Symmetry Groups of Basins of Attraction in Equivariant Dynamical Systems
Abstract
This paper investigates the symmetry properties of basins of attraction and their boundaries in equivariant dynamical systems. While the symmetry groups of compact attractors are well understood, the corresponding analysis for non-compact basins and their boundaries has remained underdeveloped. We establish a rigorous theoretical framework demonstrating the hierarchical inclusion of a chain of symmetry groups, showing that boundary symmetries can strictly exceed those of attractors and their basins.

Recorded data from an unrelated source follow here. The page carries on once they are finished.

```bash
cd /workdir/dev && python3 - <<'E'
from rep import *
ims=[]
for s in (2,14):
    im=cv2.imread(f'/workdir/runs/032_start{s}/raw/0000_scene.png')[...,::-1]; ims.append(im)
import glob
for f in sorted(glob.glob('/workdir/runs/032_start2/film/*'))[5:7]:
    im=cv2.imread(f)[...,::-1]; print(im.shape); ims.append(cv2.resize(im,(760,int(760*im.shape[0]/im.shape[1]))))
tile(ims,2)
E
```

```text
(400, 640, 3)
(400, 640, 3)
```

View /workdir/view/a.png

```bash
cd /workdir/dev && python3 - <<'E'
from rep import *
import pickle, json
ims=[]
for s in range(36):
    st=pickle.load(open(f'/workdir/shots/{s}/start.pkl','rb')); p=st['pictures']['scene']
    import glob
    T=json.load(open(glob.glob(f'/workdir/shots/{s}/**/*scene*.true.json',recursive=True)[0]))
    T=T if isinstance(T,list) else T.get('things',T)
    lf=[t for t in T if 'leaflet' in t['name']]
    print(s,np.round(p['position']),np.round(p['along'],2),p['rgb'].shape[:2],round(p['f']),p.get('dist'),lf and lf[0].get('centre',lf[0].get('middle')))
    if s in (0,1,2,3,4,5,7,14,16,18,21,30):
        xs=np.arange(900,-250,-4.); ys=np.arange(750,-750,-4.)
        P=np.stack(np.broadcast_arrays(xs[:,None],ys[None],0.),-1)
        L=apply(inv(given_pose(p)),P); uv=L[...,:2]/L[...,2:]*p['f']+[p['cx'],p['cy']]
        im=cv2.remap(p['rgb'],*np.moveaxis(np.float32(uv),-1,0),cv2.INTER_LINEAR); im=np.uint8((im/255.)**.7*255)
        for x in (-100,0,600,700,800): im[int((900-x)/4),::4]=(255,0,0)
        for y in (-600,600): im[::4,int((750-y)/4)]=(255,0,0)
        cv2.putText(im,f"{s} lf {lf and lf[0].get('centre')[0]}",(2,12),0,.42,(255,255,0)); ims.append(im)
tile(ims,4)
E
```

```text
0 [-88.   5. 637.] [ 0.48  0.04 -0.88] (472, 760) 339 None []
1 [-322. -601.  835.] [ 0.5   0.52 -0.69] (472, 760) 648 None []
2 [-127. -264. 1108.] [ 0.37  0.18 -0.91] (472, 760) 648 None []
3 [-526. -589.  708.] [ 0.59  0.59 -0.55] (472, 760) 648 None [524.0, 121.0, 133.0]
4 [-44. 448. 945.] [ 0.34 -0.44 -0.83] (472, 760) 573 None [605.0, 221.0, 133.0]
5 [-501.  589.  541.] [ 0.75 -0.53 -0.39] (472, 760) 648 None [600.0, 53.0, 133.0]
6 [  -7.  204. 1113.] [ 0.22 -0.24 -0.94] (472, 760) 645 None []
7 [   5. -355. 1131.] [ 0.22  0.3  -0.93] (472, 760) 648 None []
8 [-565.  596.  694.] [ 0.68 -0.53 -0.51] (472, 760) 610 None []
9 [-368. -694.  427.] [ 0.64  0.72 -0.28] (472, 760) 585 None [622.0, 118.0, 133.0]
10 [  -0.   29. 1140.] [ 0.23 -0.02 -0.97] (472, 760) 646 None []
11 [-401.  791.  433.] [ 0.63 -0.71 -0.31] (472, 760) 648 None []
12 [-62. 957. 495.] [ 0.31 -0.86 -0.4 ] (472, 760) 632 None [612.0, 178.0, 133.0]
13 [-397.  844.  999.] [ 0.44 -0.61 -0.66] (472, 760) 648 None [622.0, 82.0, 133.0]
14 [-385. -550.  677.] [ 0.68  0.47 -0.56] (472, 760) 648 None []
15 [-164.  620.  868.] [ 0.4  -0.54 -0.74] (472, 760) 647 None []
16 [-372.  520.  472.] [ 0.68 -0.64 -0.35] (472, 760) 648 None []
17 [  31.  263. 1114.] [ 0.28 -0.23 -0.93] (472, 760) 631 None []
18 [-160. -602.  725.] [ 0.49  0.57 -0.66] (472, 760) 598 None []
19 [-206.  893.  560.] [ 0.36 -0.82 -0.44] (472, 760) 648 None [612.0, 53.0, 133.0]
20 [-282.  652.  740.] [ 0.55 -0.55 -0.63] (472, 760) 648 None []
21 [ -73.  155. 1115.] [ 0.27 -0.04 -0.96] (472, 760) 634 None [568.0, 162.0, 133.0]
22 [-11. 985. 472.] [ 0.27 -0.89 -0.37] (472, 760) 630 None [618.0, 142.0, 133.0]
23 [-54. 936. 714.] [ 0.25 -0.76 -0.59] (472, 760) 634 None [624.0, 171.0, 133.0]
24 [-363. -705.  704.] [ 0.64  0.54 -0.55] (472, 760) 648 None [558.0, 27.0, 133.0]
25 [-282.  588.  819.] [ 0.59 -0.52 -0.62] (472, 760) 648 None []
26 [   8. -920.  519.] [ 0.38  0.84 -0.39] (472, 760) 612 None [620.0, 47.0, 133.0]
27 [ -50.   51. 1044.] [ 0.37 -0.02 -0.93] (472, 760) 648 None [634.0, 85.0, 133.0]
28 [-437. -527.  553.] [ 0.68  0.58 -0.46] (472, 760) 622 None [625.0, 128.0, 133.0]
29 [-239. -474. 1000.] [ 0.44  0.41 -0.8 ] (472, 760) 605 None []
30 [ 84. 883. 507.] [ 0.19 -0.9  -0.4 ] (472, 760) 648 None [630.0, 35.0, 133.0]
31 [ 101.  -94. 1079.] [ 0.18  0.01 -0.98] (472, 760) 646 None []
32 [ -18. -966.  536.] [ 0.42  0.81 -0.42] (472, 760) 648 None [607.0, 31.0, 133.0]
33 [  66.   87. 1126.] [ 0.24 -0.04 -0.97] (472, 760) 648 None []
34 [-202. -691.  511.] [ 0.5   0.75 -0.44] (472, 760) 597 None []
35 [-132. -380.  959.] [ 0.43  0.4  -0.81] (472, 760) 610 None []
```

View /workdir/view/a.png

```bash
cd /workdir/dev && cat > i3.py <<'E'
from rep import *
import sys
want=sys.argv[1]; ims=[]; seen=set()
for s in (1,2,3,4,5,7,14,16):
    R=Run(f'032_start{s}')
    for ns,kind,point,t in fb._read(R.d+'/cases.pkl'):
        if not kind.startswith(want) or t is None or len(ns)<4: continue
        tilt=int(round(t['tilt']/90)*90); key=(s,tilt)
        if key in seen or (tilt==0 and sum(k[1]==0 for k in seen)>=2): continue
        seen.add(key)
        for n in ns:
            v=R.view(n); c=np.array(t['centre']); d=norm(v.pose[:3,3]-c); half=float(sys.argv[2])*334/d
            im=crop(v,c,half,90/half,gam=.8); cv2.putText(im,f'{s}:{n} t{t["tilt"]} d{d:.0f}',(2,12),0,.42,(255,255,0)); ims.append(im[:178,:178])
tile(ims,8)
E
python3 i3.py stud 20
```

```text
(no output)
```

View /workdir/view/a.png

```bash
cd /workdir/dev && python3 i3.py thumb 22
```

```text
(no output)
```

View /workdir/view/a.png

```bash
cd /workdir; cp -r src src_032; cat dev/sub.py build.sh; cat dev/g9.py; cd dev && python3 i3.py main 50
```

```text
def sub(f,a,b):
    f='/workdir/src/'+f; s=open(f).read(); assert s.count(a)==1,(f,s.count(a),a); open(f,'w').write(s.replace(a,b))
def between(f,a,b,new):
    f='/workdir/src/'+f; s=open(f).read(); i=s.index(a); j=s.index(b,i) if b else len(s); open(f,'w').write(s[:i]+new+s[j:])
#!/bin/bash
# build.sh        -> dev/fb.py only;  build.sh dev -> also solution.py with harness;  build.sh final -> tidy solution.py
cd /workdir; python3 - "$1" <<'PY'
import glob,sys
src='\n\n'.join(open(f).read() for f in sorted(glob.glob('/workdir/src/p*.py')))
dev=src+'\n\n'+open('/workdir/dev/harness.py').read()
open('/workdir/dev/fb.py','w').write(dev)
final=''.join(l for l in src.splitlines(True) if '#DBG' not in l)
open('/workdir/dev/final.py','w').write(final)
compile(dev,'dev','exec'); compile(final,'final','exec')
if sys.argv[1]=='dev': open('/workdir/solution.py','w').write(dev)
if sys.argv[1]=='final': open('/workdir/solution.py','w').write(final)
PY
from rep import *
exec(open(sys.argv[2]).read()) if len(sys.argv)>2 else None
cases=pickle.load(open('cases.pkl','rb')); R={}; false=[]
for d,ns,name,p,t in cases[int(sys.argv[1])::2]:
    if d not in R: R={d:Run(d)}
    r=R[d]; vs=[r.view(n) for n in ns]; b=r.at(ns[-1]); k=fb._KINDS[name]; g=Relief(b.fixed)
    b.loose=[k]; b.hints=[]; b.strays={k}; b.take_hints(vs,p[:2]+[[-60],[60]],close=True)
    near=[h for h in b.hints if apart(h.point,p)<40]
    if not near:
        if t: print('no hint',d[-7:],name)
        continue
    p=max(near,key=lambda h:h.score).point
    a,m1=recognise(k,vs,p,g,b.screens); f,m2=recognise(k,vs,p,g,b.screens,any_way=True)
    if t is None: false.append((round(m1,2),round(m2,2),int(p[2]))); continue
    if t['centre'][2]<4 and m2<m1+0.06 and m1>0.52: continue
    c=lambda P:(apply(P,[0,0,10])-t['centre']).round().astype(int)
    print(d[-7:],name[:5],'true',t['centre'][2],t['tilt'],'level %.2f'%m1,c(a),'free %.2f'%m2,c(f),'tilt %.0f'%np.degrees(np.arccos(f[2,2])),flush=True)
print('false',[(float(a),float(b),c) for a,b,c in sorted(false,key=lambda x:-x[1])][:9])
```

To determine admissible symmetry groups of basin boundaries, we propose three complementary approaches: (i) thickening transfer, which connects admissibility results from compact attractors to basins; (ii) algebraic constraints, which exploit the closed nature of boundaries to impose structural restrictions; and (iii) connectivity and flow analysis, which analyzes how the system's dynamics permute states. Numerical experiments on the Thomas system confirm these theoretical results, illustrating that cyclic group actions permute basins while preserving their common boundary, whereas central inversion leaves both basins and boundaries invariant. These findings reveal that basin boundaries often exhibit higher symmetry than the attractors they separate, providing new insights into the geometry of multistable systems and suggesting broader applications to physical and biological models where basin structure determines stability and predictability.